I'm not here to stir anything -- clearly strong feelings can come up on this kind of topic. Just let me throw in some info ... hopefully, balancing info ... to help others prevent this kind of experience.
While PETA may be against this R2F -- Return to Field -- program, in many circumstances it does work well. Those circumstances depend on the parties involved adhering to standards and criteria for the animals collected or surrendered. First criteria is that the animal is truly FERAL and not just a stray or homeless animal. Feral animas can seem very sad and neglected, but they are resourceful way beyond what you can imagine. The key is to SPAY or NEUTER them so they do not increase in population and act-out towards humans and their family pets or livestock.

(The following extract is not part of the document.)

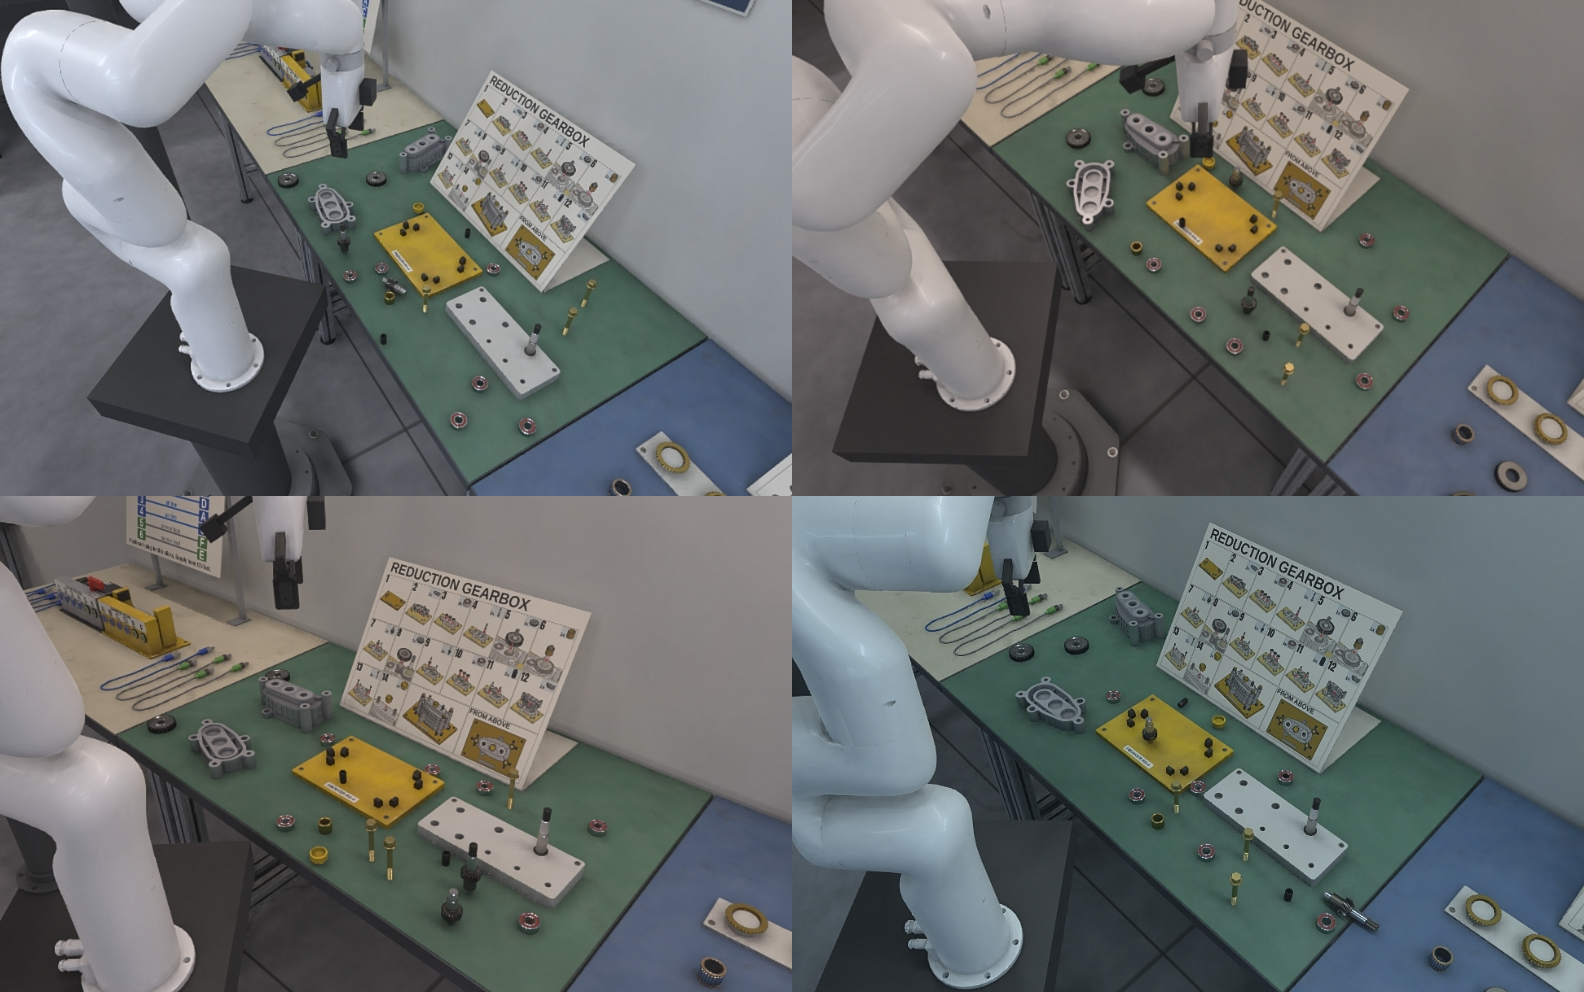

It seems to me that the first mistake was trusting the local Humane Society. I'm sorry to sound so negative towards this organization, but I've had quite a bit of experience with them. Like many "chain" businesses, each location can differ remarkably. Many people still fear the local county animal shelters, but often they are the best facilities. More on that in a bit ...
This sweet kitty that was surrendered with the best of intentions, was NOT a feral cat. Cats like this should NOT be involved in a R2F program. Well managed, responsible animal agencies take in cats like this and work VERY HARD TO FIND THEM A HOME. I volunteer at such an organization. We NEVER euthanize for space, and go to extreme lengths to save/re-home companion animals. It is a county shelter -- we no longer call them POUNDS -- and our save-rate is high enough to qualify us for a no-kill shelter status. But we are the only one in the are than can euthanize, and sadly, sometimes this is THE only way to deal with extreme circumstances.
While this hurts the heart, I'm deeply grateful that my Shelter makes these decisions with intelligence, compassion and great care!!! In fact, we -- the large volunteer support organization that works in tandem with the Shelter -- have been allowed to take extreme measures to save ill animals that most places wouldn't hesitate the euthanize (and sometimes I would have agreed with that decision). We've saved cats with highly infectious diseases because a group came together to not only BUILD an offsite rehab center, but formed a round-the-clock group of volunteers to treat the cat. We researched treatment possibilities for a dog with a life-time disease who now has a VERY happy home, but at one time was bloated and miserable and days away from death because he was mis-diagnosed. We were all instructed to come say good-bye to him ... BUT I just photographed him in an agility contest a few weeks ago. We facilitated an adoption of a very sweet dog who was left with an UN-treated broken leg that had atrophied to the point of being impossible to save. It was confiscated and treated. I promoted this great animal on TV and people called immediately to take him home. He is living a VERY happy life now with a family who has had a 3-legged dog and knew just how to help him.
I'm so sorry to hear such heart-breaking stories, but there is hope. Many places work hard -- way beyond what I'm writing here -- to work to help animals. Keep the faith that much is being done, but don't trust an organization just cuz it has a well-known name -- check them out!!!
The advice here is to get to know your local facilities. You may find good one, but you may not. Fear and ignorance seem to the the norm today and many people who are involved with animals are still very ignorant. Usually, somewhere near where you are there is a "No-Kill" Shelter or one who's policy is equivalent. If you find a stray that seems very oriented to humans and you cannot keep the animal, a shelter with this policy can take a surrender -- usually for a small fee/ours is $10 -- and will work to find it a home. If after lingering, the animal has not been re-homed, they reach out to other organizations and rescue groups to help. There are the things you have to ask about, if you want to be an animal-advocate at any time in your life!
I hope this helps ... and I hope that more and more shelters across the country are morphing into the great facility that we have here in my area. Peace and comfort to all animal lovers here!!!